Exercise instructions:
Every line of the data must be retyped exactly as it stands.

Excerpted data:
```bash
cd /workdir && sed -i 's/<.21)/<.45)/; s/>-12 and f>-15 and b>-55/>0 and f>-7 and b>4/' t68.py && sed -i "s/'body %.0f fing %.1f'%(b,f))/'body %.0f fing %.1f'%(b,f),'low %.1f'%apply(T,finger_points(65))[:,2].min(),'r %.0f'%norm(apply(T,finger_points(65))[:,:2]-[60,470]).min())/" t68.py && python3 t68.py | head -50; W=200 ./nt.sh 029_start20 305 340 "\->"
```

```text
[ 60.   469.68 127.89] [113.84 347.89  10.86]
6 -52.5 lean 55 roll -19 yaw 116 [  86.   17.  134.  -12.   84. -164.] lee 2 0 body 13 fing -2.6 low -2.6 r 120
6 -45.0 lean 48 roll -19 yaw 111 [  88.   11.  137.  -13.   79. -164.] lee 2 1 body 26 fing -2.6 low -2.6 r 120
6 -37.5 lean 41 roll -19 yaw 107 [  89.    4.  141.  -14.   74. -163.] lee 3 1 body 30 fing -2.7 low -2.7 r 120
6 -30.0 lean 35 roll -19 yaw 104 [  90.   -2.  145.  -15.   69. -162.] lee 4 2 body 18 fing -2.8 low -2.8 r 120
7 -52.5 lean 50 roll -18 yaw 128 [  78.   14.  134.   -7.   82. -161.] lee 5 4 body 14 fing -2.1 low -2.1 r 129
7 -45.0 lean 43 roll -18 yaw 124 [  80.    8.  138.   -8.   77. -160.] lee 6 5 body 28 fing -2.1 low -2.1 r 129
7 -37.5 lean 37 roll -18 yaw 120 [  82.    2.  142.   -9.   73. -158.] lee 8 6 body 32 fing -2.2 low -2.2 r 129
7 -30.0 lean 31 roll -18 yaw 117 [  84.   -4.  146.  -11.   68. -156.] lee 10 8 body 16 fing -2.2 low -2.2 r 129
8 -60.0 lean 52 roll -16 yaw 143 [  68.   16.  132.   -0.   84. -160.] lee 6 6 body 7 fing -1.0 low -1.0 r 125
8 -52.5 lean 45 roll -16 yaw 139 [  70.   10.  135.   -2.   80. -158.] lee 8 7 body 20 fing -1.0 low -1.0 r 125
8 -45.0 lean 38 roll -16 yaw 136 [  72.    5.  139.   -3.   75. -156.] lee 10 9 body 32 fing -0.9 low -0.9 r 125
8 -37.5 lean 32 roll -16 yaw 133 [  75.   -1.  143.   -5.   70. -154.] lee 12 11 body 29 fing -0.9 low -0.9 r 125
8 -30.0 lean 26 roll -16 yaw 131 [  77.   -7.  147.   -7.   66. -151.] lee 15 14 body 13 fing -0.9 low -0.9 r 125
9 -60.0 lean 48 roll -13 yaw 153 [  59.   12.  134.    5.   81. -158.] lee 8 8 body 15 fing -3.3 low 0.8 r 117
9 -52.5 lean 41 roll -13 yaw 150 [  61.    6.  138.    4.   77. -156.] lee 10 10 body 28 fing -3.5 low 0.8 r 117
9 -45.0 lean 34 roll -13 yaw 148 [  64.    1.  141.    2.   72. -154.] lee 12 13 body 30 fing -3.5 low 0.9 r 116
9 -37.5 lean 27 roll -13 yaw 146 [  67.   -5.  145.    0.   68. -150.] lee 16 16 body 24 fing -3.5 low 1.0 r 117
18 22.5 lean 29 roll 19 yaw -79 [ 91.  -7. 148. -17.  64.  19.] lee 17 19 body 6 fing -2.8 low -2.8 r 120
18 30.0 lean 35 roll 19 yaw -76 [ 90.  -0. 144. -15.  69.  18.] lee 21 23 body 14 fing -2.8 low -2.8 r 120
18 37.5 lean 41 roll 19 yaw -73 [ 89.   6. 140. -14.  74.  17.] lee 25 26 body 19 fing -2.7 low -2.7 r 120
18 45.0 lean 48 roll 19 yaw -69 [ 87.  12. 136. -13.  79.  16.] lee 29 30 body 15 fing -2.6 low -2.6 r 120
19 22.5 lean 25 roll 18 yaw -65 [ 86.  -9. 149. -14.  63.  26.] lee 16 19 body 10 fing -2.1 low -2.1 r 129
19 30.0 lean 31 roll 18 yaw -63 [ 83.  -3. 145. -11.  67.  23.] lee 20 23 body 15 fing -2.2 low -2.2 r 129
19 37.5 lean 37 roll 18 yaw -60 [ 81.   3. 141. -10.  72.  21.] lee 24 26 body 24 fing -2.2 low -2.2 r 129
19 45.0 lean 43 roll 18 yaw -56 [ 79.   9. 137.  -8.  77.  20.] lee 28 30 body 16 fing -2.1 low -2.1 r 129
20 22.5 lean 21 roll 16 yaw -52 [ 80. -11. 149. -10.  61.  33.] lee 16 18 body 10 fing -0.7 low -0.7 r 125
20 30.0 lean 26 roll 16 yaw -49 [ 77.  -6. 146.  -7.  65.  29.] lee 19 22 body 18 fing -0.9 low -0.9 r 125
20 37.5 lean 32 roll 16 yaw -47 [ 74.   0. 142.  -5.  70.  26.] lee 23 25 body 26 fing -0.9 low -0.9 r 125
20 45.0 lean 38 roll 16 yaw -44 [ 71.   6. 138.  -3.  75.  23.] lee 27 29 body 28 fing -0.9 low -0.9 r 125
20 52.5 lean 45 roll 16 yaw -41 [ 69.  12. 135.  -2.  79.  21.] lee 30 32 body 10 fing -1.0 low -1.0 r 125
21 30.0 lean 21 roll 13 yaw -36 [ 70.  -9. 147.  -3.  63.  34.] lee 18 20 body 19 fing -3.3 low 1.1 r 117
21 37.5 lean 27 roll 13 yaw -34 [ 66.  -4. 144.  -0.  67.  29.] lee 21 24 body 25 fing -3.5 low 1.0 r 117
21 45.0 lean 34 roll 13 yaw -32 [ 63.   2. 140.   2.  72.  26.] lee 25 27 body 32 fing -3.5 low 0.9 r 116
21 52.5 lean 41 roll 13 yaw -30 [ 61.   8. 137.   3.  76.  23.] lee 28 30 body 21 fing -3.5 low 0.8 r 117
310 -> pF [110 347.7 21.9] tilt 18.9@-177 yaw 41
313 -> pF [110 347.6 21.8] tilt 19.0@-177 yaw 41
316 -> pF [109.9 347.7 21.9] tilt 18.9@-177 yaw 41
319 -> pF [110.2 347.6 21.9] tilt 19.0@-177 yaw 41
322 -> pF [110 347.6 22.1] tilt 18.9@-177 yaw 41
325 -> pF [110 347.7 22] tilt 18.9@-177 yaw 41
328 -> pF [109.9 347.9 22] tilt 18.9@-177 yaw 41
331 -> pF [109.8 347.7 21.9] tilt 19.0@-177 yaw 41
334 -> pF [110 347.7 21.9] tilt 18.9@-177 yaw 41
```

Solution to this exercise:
```bash
cd /workdir && sed -i 's/<.21)/<.45)/; s/>-12 and f>-15 and b>-55/>0 and f>-7 and b>4/' t68.py && sed -i "s/'body %.0f fing %.1f'%(b,f))/'body %.0f fing %.1f'%(b,f),'low %.1f'%apply(T,finger_points(65))[:,2].min(),'r %.0f'%norm(apply(T,finger_points(65))[:,:2]-[60,470]).min())/" t68.py && python3 t68.py | head -50; W=200 ./nt.sh 029_start20 305 340 "\->"
```

```text
[ 60.   469.68 127.89] [113.84 347.89  10.86]
6 -52.5 lean 55 roll -19 yaw 116 [  86.   17.  134.  -12.   84. -164.] lee 2 0 body 13 fing -2.6 low -2.6 r 120
6 -45.0 lean 48 roll -19 yaw 111 [  88.   11.  137.  -13.   79. -164.] lee 2 1 body 26 fing -2.6 low -2.6 r 120
6 -37.5 lean 41 roll -19 yaw 107 [  89.    4.  141.  -14.   74. -163.] lee 3 1 body 30 fing -2.7 low -2.7 r 120
6 -30.0 lean 35 roll -19 yaw 104 [  90.   -2.  145.  -15.   69. -162.] lee 4 2 body 18 fing -2.8 low -2.8 r 120
7 -52.5 lean 50 roll -18 yaw 128 [  78.   14.  134.   -7.   82. -161.] lee 5 4 body 14 fing -2.1 low -2.1 r 129
7 -45.0 lean 43 roll -18 yaw 124 [  80.    8.  138.   -8.   77. -160.] lee 6 5 body 28 fing -2.1 low -2.1 r 129
7 -37.5 lean 37 roll -18 yaw 120 [  82.    2.  142.   -9.   73. -158.] lee 8 6 body 32 fing -2.2 low -2.2 r 129
7 -30.0 lean 31 roll -18 yaw 117 [  84.   -4.  146.  -11.   68. -156.] lee 10 8 body 16 fing -2.2 low -2.2 r 129
8 -60.0 lean 52 roll -16 yaw 143 [  68.   16.  132.   -0.   84. -160.] lee 6 6 body 7 fing -1.0 low -1.0 r 125
8 -52.5 lean 45 roll -16 yaw 139 [  70.   10.  135.   -2.   80. -158.] lee 8 7 body 20 fing -1.0 low -1.0 r 125
8 -45.0 lean 38 roll -16 yaw 136 [  72.    5.  139.   -3.   75. -156.] lee 10 9 body 32 fing -0.9 low -0.9 r 125
8 -37.5 lean 32 roll -16 yaw 133 [  75.   -1.  143.   -5.   70. -154.] lee 12 11 body 29 fing -0.9 low -0.9 r 125
8 -30.0 lean 26 roll -16 yaw 131 [  77.   -7.  147.   -7.   66. -151.] lee 15 14 body 13 fing -0.9 low -0.9 r 125
9 -60.0 lean 48 roll -13 yaw 153 [  59.   12.  134.    5.   81. -158.] lee 8 8 body 15 fing -3.3 low 0.8 r 117
9 -52.5 lean 41 roll -13 yaw 150 [  61.    6.  138.    4.   77. -156.] lee 10 10 body 28 fing -3.5 low 0.8 r 117
9 -45.0 lean 34 roll -13 yaw 148 [  64.    1.  141.    2.   72. -154.] lee 12 13 body 30 fing -3.5 low 0.9 r 116
9 -37.5 lean 27 roll -13 yaw 146 [  67.   -5.  145.    0.   68. -150.] lee 16 16 body 24 fing -3.5 low 1.0 r 117
18 22.5 lean 29 roll 19 yaw -79 [ 91.  -7. 148. -17.  64.  19.] lee 17 19 body 6 fing -2.8 low -2.8 r 120
18 30.0 lean 35 roll 19 yaw -76 [ 90.  -0. 144. -15.  69.  18.] lee 21 23 body 14 fing -2.8 low -2.8 r 120
18 37.5 lean 41 roll 19 yaw -73 [ 89.   6. 140. -14.  74.  17.] lee 25 26 body 19 fing -2.7 low -2.7 r 120
18 45.0 lean 48 roll 19 yaw -69 [ 87.  12. 136. -13.  79.  16.] lee 29 30 body 15 fing -2.6 low -2.6 r 120
19 22.5 lean 25 roll 18 yaw -65 [ 86.  -9. 149. -14.  63.  26.] lee 16 19 body 10 fing -2.1 low -2.1 r 129
19 30.0 lean 31 roll 18 yaw -63 [ 83.  -3. 145. -11.  67.  23.] lee 20 23 body 15 fing -2.2 low -2.2 r 129
19 37.5 lean 37 roll 18 yaw -60 [ 81.   3. 141. -10.  72.  21.] lee 24 26 body 24 fing -2.2 low -2.2 r 129
19 45.0 lean 43 roll 18 yaw -56 [ 79.   9. 137.  -8.  77.  20.] lee 28 30 body 16 fing -2.1 low -2.1 r 129
20 22.5 lean 21 roll 16 yaw -52 [ 80. -11. 149. -10.  61.  33.] lee 16 18 body 10 fing -0.7 low -0.7 r 125
20 30.0 lean 26 roll 16 yaw -49 [ 77.  -6. 146.  -7.  65.  29.] lee 19 22 body 18 fing -0.9 low -0.9 r 125
20 37.5 lean 32 roll 16 yaw -47 [ 74.   0. 142.  -5.  70.  26.] lee 23 25 body 26 fing -0.9 low -0.9 r 125
20 45.0 lean 38 roll 16 yaw -44 [ 71.   6. 138.  -3.  75.  23.] lee 27 29 body 28 fing -0.9 low -0.9 r 125
20 52.5 lean 45 roll 16 yaw -41 [ 69.  12. 135.  -2.  79.  21.] lee 30 32 body 10 fing -1.0 low -1.0 r 125
21 30.0 lean 21 roll 13 yaw -36 [ 70.  -9. 147.  -3.  63.  34.] lee 18 20 body 19 fing -3.3 low 1.1 r 117
21 37.5 lean 27 roll 13 yaw -34 [ 66.  -4. 144.  -0.  67.  29.] lee 21 24 body 25 fing -3.5 low 1.0 r 117
21 45.0 lean 34 roll 13 yaw -32 [ 63.   2. 140.   2.  72.  26.] lee 25 27 body 32 fing -3.5 low 0.9 r 116
21 52.5 lean 41 roll 13 yaw -30 [ 61.   8. 137.   3.  76.  23.] lee 28 30 body 21 fing -3.5 low 0.8 r 117
310 -> pF [110 347.7 21.9] tilt 18.9@-177 yaw 41
313 -> pF [110 347.6 21.8] tilt 19.0@-177 yaw 41
316 -> pF [109.9 347.7 21.9] tilt 18.9@-177 yaw 41
319 -> pF [110.2 347.6 21.9] tilt 19.0@-177 yaw 41
322 -> pF [110 347.6 22.1] tilt 18.9@-177 yaw 41
325 -> pF [110 347.7 22] tilt 18.9@-177 yaw 41
328 -> pF [109.9 347.9 22] tilt 18.9@-177 yaw 41
331 -> pF [109.8 347.7 21.9] tilt 19.0@-177 yaw 41
334 -> pF [110 347.7 21.9] tilt 18.9@-177 yaw 41
```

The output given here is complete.